On a Caribbean island, young and innocent Manuela (Judy Garland) dreams her foolish dreams of the dashing, brave, romantic pirate, Mack, the black macoco. Alas, Manuela is an orphan, living with her aunt and uncle who are loving but who have suffered financial reverses. They tell Manuela that they have arranged for her to marry in a few days the powerful and wealthy mayor of their town, Don Pedro Vargas (Walter Slezak). But then some traveling players arrive, led by Serafin (Gene Kelly), juggler, conjurer, singer and dancer, a dark, curly-haired rogue who oozes macho charm. He woos, wins and leaves all the beautiful women he meets, all of whom he simply calls nina. Well, of course, Manuela and Serafin will meet. He falls in love, she resists and Don Pedro is furious. By the end of the movie we learn a great deal about Mack the Black and who he is, we learn about love and stage folks and, of course, that talent and love must have their way.

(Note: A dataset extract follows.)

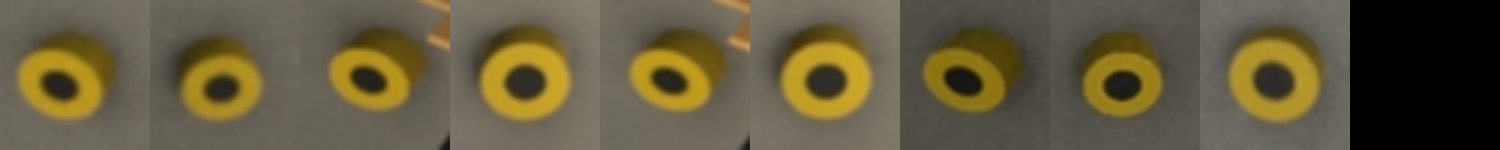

For a musical with songs by Cole Porter starring Garland and Kelly, The Pirate turns into a bit of a slog. Fifty minutes into the 101-minute movie and we've experienced only two songs. Minnelli evidently thought that the rococo-tinged acting, especially by Kelly, combined with lavish velvet dresses and Carmen-Miranda turbans for the women, harlequin tights for the men, exploding purple and scarlet smoke bombs and flaming torches in every night scene would wow us groundlings.